Abstract
Health beliefs about one’s own future should be clearly expressed, sincere, and enduring to be taken seriously by clinicians when assessing risks and benefits in key health decisions. This cartoon considers how clinicians’ expressions of doubt about those beliefs can undermine patient-clinician relationships and a patient’s epistemic authority.
Figure. Childless by Choice
When clinicians treat patients with a uterus with an intervention that poses fertility risks, shared decision-making requires clinicians to express respect for a patient’s clear communication that they do not want to use their own bodies to procreate, do not want children, or some other view about how they relate their future selves to their procreative capacities.
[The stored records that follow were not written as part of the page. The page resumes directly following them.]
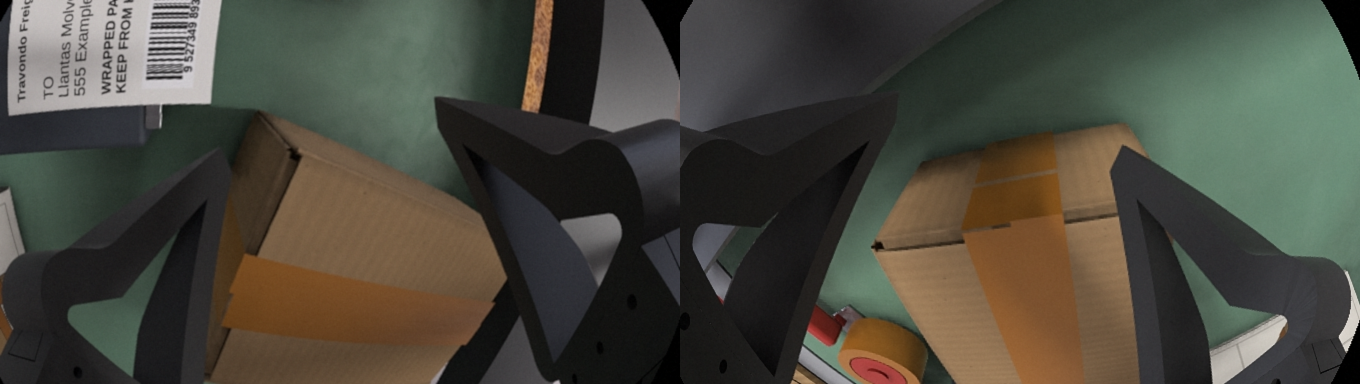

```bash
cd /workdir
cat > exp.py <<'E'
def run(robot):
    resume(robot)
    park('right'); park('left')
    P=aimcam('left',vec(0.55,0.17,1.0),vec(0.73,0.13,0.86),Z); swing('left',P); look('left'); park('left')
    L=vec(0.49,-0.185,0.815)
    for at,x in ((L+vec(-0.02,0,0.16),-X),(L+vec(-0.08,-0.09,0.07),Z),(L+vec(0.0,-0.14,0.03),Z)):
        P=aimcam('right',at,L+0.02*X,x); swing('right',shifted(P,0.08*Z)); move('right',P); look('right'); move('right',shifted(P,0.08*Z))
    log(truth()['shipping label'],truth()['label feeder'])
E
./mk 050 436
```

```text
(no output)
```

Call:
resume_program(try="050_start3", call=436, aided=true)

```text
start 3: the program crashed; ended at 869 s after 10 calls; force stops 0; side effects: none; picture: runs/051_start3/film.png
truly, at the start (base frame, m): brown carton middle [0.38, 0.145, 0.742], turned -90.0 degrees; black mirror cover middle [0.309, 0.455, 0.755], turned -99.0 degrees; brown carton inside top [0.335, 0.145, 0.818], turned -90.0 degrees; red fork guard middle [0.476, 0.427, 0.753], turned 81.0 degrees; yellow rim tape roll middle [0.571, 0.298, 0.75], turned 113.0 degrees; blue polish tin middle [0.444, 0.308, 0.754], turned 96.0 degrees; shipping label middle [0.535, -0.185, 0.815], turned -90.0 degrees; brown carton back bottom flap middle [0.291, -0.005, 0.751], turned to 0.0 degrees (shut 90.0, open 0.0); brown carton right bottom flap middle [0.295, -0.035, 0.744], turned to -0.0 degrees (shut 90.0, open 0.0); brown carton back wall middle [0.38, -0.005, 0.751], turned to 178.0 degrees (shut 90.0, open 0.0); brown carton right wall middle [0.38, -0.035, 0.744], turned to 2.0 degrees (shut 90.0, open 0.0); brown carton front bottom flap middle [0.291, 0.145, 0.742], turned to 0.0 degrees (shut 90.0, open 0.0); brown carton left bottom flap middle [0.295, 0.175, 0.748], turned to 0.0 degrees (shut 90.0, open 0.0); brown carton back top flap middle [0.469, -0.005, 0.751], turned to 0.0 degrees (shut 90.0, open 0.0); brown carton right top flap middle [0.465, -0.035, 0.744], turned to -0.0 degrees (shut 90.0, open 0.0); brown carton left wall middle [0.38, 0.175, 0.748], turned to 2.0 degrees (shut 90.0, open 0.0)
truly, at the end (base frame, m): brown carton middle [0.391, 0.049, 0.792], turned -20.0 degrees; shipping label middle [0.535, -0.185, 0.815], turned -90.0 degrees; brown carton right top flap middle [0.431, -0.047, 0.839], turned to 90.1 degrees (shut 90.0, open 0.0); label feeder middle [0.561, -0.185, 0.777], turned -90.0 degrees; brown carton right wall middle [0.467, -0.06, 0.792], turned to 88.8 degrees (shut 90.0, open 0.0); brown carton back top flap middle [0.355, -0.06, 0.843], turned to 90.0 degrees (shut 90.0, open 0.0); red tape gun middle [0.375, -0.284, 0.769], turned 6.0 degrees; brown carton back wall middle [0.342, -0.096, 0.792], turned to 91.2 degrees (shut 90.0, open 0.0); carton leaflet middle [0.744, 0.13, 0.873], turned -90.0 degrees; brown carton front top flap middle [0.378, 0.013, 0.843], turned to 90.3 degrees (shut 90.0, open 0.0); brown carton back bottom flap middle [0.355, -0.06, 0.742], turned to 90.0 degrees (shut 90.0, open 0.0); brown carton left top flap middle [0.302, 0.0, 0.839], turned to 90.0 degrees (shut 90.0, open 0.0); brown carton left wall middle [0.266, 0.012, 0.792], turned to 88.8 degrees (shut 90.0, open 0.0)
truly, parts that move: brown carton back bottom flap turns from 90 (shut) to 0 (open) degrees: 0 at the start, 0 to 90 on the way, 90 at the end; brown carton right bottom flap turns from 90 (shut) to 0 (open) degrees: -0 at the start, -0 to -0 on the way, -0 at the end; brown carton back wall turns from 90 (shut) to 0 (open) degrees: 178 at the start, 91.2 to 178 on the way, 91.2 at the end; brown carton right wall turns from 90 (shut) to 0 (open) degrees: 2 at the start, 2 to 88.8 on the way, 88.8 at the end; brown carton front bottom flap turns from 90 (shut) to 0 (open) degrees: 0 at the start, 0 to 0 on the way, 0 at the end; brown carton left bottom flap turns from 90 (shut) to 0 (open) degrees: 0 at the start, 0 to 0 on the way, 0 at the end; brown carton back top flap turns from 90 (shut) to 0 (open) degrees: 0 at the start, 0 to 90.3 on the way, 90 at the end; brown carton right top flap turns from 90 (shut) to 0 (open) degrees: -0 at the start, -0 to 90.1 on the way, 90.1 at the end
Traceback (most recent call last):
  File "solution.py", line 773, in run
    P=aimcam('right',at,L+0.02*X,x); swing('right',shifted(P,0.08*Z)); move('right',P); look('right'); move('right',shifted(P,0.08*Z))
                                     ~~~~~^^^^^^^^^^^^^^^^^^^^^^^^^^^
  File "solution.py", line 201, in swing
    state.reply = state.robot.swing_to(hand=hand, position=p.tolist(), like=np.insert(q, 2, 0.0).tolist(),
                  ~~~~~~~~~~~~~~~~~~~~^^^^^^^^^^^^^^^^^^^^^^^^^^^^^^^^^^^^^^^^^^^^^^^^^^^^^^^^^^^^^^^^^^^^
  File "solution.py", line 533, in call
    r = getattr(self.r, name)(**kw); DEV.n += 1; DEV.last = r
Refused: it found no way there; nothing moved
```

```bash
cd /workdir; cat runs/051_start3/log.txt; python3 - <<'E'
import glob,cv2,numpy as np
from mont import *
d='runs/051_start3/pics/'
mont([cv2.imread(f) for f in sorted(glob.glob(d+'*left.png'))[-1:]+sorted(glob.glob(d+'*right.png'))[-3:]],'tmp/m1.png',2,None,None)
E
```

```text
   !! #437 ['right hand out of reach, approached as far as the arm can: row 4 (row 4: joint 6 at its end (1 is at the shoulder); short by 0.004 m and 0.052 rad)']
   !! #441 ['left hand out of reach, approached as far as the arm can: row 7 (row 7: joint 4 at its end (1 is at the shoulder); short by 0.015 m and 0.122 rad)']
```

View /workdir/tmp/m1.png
Clinicians’ overemphasis on future pregnancy and fertility or continued expressions of doubt about the sincerity or endurance of a preference undermines a patient’s epistemic authority in decision-making. The patient in this work has carefully staged what they want to say and clearly states their view with a garland of capital letters while dressed in a top hat and suit. Even with fireworks as background spectacle, their clinician still seems to find room for doubt about the patient’s performative communication and their preferences and desires for their future self. Clinicians’ expressions of doubt, especially when persistent, can also make patients feel unheard and dismissed and, perhaps, cause them to wonder, Why do you think I’ve not thought about this? Why do I have to demonstrate the endurance or sincerity of my view? This cartoon also asks, What kind of show must patients, who can bear children but choose not to, perform for their clinicians in order to be taken at their word?